Domestic abuse of Aboriginal women exposed

After an indigenous leader was accused of rape, national debate is focusing on the long-hidden problem.

Winsome Matthews was just 17 when the occasionally ugly reality of being an Aboriginal woman set in.

Her sister had given birth, and the new mother and father were drinking and celebrating when things turned violent: He wanted to go to a party. She was tired and didn't. So, with a crowd watching, he started the beating that ended her life.

"He might have hit her on the head a few times. She might have hit her head when she fell .... We don't know," Ms. Matthews says. "It was never reported to the police.... And my mother, who'd already raised all of us, was left with a three-day-old child."

That was more than two decades ago - the family recently celebrated that baby girl's 21st birthday. Yet, Matthews, who is now an outspoken activist, says she has only talked about the incident publicly once before, because "What happened to my sister is nothing compared to what goes on out there every day."

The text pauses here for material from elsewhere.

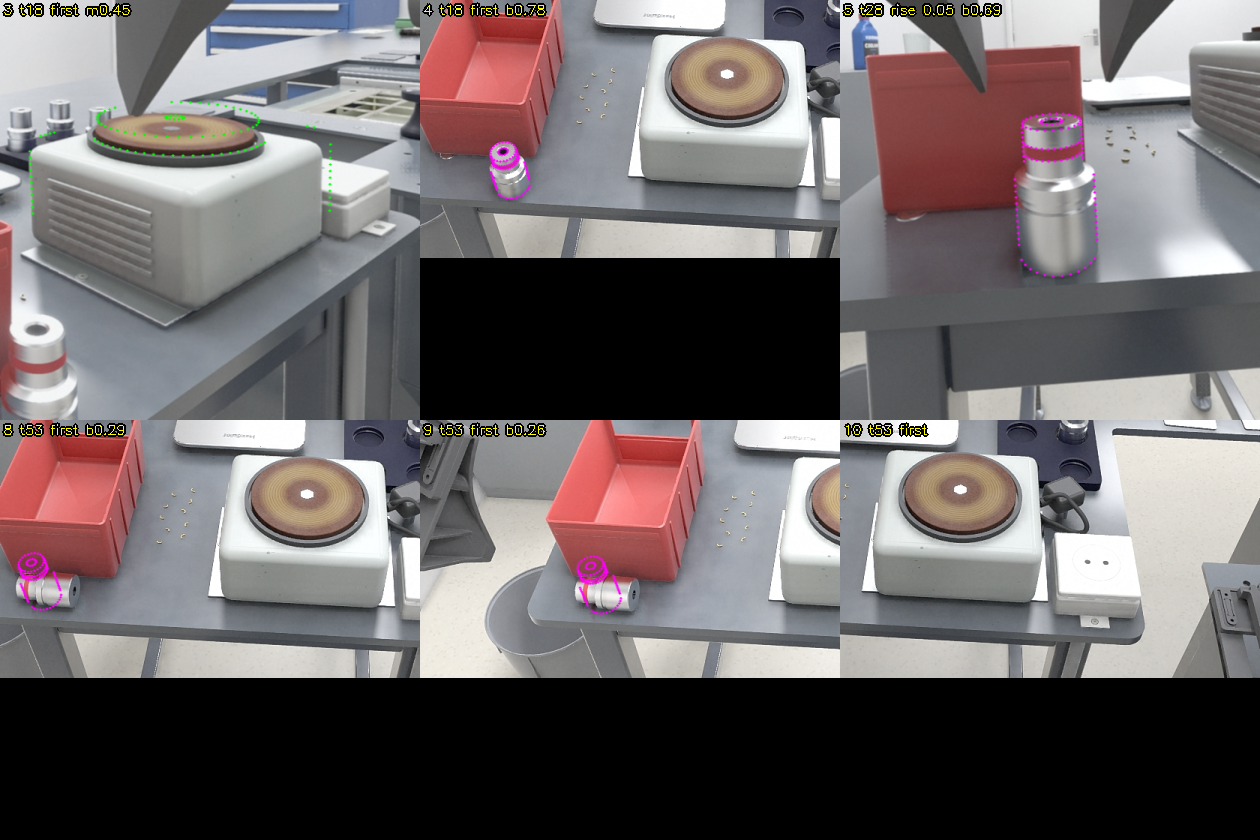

Abuse against Aboriginal women has been one of modern Australia's great taboo subjects. But since this past month, when allegations of rape were leveled against one of the indigenous community's senior political leaders, Australia has been engaged in the first broadly based, public discussion of a problem some believe threatens the survival of the world's oldest living culture.

Geoff Clark, chairman of the Aboriginal and Torres Strait Islander Commission (ATSIC), the peak government body for indigenous Australians, denies the allegations made by four women, is unlikely to be charged, and has been cleared of rape charges before. But other male indigenous political leaders have been convicted of rape in the past.

That Aboriginal women have been suffering abuse at much higher rates than the community at large has been known by experts for some time. According to a 1994 study in Western Australia, Aboriginal women are 45 times more likely to be victims of domestic violence than whites. Gordon Briscoe, a historian who specializes in Aboriginal health issues, says data from the late '70s shows Aboriginal women dying at the hands of those closest to them at an alarming rate.

But despite the evidence, many have long feared the issue could undermine Aboriginal leaders' primary push for an official apology for historical wrongs committed by white Australians. And many Aboriginal women now accuse male leaders of failing to act on the violence - because in many cases they are guilty of abuse themselves.

"If you have men who are perpetrators setting the agenda, then it's not going to be there at all," says Boni Robertson, the chairwoman of a government-funded task force that produced a 1999 report on violence in the state of Queensland's indigenous communities.

Adding to the veil of silence has been the pressure put on many women to stay quiet for fear of shaming their communities. In some remote areas, neighbors have beat women for turning in their abusers to police. The threat of sorcery also has been used to keep women silent.

For white anthropologists and health workers, other pressures have kept the issue hidden. Especially, they say, since the release of a 1997 government report on the "Stolen Generation." It detailed how allegations of abuse or neglect were used to justify government-sanctioned removal of Aboriginal children from their families, as part of since-abandoned assimilationist policies.

"White people are too frightened to say how it really is because they'll be branded as racists," says a counselor who works with Aboriginal women and asked not to be identified. "People are so bending over backwards to see things from a cultural point of view that they are attributing [abuse] to a traditional practice."

The accepted view is that the blame ultimately lies with white colonization and the oppression that followed. Australia's 400,000 indigenous people are the country's most downtrodden: They live lives that are on average 20 years shorter than their white counterparts'. They are more likely to be jailed, more likely to commit suicide, more likely to be living in poverty or be alcoholics. Those factors conspire to deflate indigenous men's self-worth, experts say.

"If you're fed on a diet of alcoholism and poverty, then you've got a desperate recipe," says Ms. Robertson. "You can't divorce the oppression. You can't divorce the history of detention."

With some success, "tradition" has been used by Aboriginal men as a defense against criminal charges.

There are others, though, who argue the violence does have roots in tradition. Experts say, for example, that arranged marriages between girls and much older men still take place in some communities and can often be at the root of violence.

Academics who advocate the controversial tradition theory are often yelled down by colleagues. Joan Kimm, a research assistant at Melbourne's Monash University, has been accused of racism because of her claims that there is ample anthropological and historical evidence of things like ritualized rape. Ms. Kimm has repeatedly put off publishing her research because she was afraid of providing ammunition for far-right politicians advocating what she saw as anti-Aboriginal policies. "I felt in some ways that I was betraying Aboriginal people," she says.

While a large portion of white Australia is now working toward reconciliation with the indigenous population, and Aboriginal leaders are pushing for an apology for past wrongs and a treaty to codify it, Winsome Matthews says the plague of violence that killed her sister has more urgency. "Those are all things that need people power to succeed," she says. "It's no good if the people are imploding on themselves and killing themselves off."